Oxford University Police

Oxford University Police

The Oxford University Police, or Oxford University Constables (popularly known as Bulldogs), was the private police force of the University of Oxford between 1829 and 2003. They carried warrant cards and were empowered to act as police officers within the University precincts and within areas of Oxford within four miles of any University building. As of 2001 the force existed as a private constabulary (a non-Home Office police force) with 40 sworn constables. They were widely recognised for the bowler hats which formed part of their uniform, and formerly had the duty of patrolling outside the Examination Schools alongside the University Proctors, the officials responsible for discipline in the University. They were abolished by the University Council in 2003.


The University Police was originally established as a result of an Act of Parliament in 1825, making it among the oldest police forces in the United Kingdom. In 1829, the same year that the Metropolitan Police Service was established by then-Home Secretary Sir Robert Peel, the Vice-Chancellor of Oxford University signed the "Plan for the Establishment of an Efficient University Police", formalising the powers and duties of the University Constables. They were supervised by the University Proctors, and had disciplinary powers over students.

Until the end of the Second World War, the Constables were considered to be in loco parentis with regard to students of the University, giving them broad disciplinary powers to enforce University rules and regulations.

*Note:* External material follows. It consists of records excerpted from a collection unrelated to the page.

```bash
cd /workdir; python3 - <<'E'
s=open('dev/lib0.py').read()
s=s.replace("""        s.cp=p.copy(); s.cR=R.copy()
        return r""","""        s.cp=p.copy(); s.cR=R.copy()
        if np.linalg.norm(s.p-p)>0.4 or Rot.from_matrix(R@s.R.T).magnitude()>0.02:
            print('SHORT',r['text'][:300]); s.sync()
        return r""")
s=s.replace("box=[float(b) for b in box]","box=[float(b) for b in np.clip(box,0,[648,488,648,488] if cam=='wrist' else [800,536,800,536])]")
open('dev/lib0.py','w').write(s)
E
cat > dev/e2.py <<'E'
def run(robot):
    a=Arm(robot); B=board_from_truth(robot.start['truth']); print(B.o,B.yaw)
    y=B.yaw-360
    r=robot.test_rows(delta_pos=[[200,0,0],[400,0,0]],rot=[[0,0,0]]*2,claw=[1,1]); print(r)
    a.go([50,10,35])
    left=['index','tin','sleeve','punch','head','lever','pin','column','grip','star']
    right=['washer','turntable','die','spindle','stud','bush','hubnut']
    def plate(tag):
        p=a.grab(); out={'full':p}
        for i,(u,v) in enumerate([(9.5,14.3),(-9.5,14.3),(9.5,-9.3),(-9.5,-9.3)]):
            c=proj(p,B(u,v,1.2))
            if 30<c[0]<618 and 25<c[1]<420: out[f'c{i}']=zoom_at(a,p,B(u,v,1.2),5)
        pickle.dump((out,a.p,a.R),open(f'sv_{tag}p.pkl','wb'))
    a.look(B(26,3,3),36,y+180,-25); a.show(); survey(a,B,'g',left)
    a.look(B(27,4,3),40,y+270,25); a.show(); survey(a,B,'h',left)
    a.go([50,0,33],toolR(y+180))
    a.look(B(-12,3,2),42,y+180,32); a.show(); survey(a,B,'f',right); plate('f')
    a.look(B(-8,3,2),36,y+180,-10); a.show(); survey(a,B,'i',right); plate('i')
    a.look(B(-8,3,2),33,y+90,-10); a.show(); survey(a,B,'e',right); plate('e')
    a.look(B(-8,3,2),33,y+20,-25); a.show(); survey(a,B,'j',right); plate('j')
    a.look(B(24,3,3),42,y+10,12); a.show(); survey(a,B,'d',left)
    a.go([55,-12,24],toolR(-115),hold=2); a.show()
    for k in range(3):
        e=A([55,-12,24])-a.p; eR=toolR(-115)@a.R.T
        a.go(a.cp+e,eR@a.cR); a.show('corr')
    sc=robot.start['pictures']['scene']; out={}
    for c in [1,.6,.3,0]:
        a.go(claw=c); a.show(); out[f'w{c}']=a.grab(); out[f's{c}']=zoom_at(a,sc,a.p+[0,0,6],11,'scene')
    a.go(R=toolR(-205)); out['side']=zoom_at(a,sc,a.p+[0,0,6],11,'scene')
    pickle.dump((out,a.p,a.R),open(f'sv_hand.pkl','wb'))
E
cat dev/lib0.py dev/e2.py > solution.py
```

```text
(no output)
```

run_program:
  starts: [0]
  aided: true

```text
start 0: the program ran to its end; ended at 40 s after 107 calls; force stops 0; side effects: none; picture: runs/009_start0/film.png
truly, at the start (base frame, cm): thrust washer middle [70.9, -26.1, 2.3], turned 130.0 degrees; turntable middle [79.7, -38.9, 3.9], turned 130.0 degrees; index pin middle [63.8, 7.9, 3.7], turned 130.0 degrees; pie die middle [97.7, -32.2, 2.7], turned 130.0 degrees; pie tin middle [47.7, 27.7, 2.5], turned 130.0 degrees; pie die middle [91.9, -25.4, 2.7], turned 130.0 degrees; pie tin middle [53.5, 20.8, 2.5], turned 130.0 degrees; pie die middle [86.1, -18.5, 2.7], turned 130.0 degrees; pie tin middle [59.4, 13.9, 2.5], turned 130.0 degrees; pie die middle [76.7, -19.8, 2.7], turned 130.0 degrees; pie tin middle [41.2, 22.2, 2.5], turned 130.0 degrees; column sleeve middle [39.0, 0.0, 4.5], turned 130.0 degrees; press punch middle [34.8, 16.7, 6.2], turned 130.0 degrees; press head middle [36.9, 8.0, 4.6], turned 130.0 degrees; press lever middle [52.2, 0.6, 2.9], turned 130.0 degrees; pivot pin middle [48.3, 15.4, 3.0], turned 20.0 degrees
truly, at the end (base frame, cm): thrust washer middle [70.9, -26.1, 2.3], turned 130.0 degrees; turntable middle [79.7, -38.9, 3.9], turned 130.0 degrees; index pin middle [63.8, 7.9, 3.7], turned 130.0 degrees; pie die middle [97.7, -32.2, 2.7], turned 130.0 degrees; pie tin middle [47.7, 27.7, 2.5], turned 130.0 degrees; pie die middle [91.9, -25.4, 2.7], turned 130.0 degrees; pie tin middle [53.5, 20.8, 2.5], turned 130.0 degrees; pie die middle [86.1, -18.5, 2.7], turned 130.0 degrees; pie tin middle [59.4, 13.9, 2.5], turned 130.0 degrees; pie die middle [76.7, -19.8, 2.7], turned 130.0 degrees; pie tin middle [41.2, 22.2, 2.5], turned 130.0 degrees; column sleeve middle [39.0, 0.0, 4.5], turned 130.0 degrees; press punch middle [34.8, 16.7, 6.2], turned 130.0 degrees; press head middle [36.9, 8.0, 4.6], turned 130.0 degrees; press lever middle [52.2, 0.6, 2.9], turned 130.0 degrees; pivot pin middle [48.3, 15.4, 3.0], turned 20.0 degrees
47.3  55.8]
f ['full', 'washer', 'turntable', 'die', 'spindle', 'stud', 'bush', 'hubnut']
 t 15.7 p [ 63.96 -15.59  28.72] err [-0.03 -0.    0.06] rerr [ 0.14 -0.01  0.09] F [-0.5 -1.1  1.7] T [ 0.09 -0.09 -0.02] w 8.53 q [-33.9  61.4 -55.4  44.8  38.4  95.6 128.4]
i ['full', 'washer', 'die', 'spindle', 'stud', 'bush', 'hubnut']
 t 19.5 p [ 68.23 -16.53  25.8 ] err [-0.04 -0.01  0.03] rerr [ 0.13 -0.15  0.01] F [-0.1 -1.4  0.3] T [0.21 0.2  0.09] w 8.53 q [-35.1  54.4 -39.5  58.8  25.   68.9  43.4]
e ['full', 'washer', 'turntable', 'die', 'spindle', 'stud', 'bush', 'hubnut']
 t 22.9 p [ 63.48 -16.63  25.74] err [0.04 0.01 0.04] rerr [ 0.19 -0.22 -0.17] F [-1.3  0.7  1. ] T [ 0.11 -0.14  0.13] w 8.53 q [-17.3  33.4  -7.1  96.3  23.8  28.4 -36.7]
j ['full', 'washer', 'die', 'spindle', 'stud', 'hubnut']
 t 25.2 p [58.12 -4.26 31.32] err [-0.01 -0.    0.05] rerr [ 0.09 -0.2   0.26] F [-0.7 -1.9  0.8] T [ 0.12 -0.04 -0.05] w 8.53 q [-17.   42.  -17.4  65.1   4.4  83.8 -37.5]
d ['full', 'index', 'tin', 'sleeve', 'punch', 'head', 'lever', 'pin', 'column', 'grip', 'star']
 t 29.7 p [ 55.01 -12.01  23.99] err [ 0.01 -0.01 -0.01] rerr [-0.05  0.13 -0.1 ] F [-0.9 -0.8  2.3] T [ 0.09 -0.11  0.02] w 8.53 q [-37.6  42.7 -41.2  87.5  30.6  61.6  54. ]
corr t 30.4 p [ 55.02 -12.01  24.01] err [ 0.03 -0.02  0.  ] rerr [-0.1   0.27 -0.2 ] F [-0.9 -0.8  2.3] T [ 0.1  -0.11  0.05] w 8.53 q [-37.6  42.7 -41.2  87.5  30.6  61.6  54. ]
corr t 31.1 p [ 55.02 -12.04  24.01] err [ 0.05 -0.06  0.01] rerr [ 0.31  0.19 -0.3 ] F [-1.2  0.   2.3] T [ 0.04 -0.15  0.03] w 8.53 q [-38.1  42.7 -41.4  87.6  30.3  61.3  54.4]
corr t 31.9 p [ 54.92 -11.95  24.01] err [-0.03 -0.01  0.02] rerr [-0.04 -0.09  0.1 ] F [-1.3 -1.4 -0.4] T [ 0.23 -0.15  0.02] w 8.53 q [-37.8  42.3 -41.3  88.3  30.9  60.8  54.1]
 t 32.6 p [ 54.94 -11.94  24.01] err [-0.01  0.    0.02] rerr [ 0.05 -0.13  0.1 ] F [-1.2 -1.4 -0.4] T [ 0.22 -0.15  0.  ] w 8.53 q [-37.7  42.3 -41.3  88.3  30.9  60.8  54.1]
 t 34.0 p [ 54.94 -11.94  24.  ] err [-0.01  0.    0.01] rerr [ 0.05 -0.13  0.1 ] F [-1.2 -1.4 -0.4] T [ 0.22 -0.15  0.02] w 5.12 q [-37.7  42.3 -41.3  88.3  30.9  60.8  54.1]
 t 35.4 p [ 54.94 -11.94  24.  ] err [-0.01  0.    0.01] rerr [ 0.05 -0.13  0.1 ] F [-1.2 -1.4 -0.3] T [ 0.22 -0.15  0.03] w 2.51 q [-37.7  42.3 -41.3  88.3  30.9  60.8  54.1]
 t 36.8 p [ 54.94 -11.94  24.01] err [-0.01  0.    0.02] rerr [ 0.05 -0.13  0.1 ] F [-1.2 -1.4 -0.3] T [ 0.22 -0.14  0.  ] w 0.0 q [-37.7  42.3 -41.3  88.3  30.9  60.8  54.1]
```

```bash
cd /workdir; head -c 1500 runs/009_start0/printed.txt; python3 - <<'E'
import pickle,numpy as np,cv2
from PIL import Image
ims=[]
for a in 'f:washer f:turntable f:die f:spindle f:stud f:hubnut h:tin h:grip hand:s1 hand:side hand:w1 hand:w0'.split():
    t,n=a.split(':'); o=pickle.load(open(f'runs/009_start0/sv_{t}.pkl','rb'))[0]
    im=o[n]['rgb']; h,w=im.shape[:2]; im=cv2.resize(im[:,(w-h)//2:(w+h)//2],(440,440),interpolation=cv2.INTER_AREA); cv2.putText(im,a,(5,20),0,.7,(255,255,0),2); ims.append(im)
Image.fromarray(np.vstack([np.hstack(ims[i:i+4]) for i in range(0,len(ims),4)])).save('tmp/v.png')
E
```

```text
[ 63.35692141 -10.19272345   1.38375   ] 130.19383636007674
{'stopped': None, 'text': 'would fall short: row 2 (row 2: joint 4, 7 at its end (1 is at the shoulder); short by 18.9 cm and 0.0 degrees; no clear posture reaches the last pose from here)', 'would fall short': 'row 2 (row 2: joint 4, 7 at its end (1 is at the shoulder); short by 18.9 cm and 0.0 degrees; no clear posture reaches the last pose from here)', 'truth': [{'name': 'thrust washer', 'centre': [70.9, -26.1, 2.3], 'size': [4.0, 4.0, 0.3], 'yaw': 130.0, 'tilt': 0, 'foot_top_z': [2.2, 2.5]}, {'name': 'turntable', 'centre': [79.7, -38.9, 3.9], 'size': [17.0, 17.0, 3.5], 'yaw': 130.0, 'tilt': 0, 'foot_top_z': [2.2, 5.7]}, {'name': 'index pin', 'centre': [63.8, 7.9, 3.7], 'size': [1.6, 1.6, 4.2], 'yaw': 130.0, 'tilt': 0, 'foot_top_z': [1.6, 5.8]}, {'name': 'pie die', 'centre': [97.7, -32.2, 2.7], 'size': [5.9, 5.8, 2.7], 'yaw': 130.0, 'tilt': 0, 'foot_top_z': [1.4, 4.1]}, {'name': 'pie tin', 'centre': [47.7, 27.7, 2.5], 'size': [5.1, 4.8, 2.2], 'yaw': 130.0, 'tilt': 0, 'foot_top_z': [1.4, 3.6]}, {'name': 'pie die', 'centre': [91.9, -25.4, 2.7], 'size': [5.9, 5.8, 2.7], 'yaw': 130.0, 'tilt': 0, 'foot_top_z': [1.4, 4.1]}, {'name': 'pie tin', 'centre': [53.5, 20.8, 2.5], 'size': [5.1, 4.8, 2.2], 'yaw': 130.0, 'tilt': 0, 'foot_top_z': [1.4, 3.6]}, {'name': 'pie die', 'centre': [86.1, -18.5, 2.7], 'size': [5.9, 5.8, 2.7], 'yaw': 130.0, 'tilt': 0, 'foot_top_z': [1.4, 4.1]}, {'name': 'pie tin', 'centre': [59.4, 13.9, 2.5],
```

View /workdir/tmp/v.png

In 2002, a group of local traders in Oxford wrote to Evan Harris, a local Member of Parliament, requesting the removal of the police powers of the Constables over citizens who were not members of the University. They argued that the Constables were "not accountable to any public authority" and described their role as an "anachronism".

After a policy review by the University Council in 2003, the University Police was disbanded when it was decided that it would be too expensive to bring the force up to the required standard of training and implement a multi-tiered complaints procedure.

The circa 40 members of the force were redesignated "Proctors Officers". In recognition of the force's "extraordinary role over almost 180 years" (according to the Senior Proctor), the Constables were not merged with the University's Department of Security Services, but remained under the control of the Proctors. According to the Chancellors' 2003 annual report, these members can still carry out 95% of the duties without constabulary powers.